Предметом основных тревог изабот Дороти продолжала оставаться Фанни. В Джиффорд-лодж Дороти устроила для нее большой бал, чтобы представить ее светскому обществу, и, несмотря на проливной дождь, было много гостей. Однако Фанни трудно сходилась с людьми. Она была не так привлекательна, как другие дочери Дороти, ей не хватало шарма, и очень мешало чувство жалости к самой себе, которое она постоянно испытывала. К тому же Фанни была вспыльчива, не очень умна, а ее неумелое кокетство отпугивало мужчин.
Дороти часто впадала в отчаяние, думая о ее будущем. Она была уже не столь юна, а предложений выйти замуж не получала. Дороти, однако, была вынуждена признать, что в этом обстоятельстве было и нечто хорошее – деньги, предназначенные Фанни на приданое, она отдала Уильяму в долг, и если бы Фанни собралась замуж, ей пришлось бы просить вернуть его.
Так обстояли дела, когда совершенно неожиданно немолодой джентльмен, Уильям Беттесворт, сделал Фанни предложение. Он был театралом, и Дороти часто видела его на своих спектаклях. Иногда он появлялся в Зеленой Комнате и всегда бывал очень счастлив, когда ему удавалось сказать ей несколько слов.
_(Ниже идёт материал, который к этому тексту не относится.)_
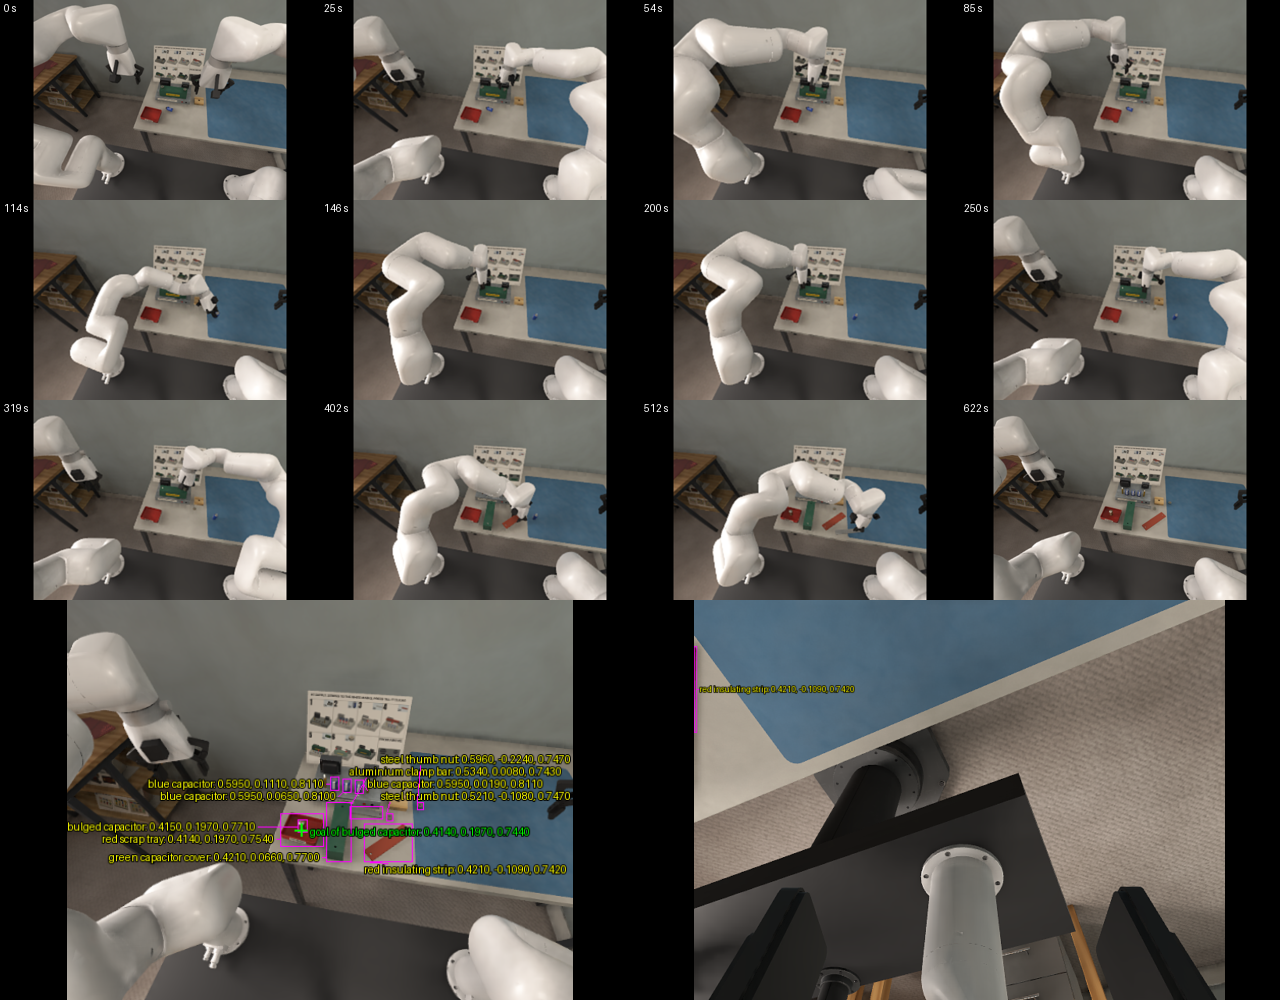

Он был ее искренним поклонником, я казалось, что он просто в нее влюблен. Однажды, когда Фанни была в театре, он был ей представлен, а так как она была дочкой Дороти, то сразу же привлекла его внимание.
Казались, что он решил любой ценой приблизиться к Дороти, и если ему не суждено было добиться расположения самой обожаемой актрисы, то ее дочь могла оказаться более достижимой целью. Он сделал предложение, которое было принято. Дороти чувствовала какое-то беспокойство, впрочем, Фанни всегда вызывала у нее тревогу.
К счастью, можно было растянуть выплату приданого на несколько лет, это позволило Дороти не обращаться к Уильяму с просьбой о возврате долга, что ему было бы очень непросто сделать: Дороти знала, что у него совсем нет денег, а долги увеличиваются год от года. К тому же он перенес несколько приступов подагры и был этим очень удручен, словом, Дороти была очень рада, что может не заводить с ним разговор о деньгах.
Неожиданно мистер Беттесворт умер, но перед смертью он успел сделать завещание, по которому Фанни получила небольшую сумму денег с условием – носить его имя. Так Фанни стала Фанни Беттесворт, что положило начало слухам о том, что она вовсе не дочь Дэйли, а Уильяма Беттесворта. Другая сплетня утверждала, что Дороти до встречи с Ричардом Фордом имела двух незаконных дочерей – одну от Дэйли, вторую – от Беттесворта. Все это было крайне неприятно тем более что и пресса не преминула подлить масла в огонь.
Во всем этой было только одно хорошее – Дороти могла пока не волноваться о приданом, но она очень хотела, чтобы дочери вышли замуж. Так же, как в ее мать, она стала одержима этой идеей. Она чувствовала, что только замужество могло обеспечить стабильную жизнь и защитить от случайностей. А были еще Доди и Люси, о которых тоже следовало позаботиться.
Театральный мир был взволнован неожиданным появлением молодого человека, который после непродолжительной работы в провинции объявился в Лондоне в качестве исполнителя многих трагических ролей. Его считали гением, и публика ломилась на его спектакли.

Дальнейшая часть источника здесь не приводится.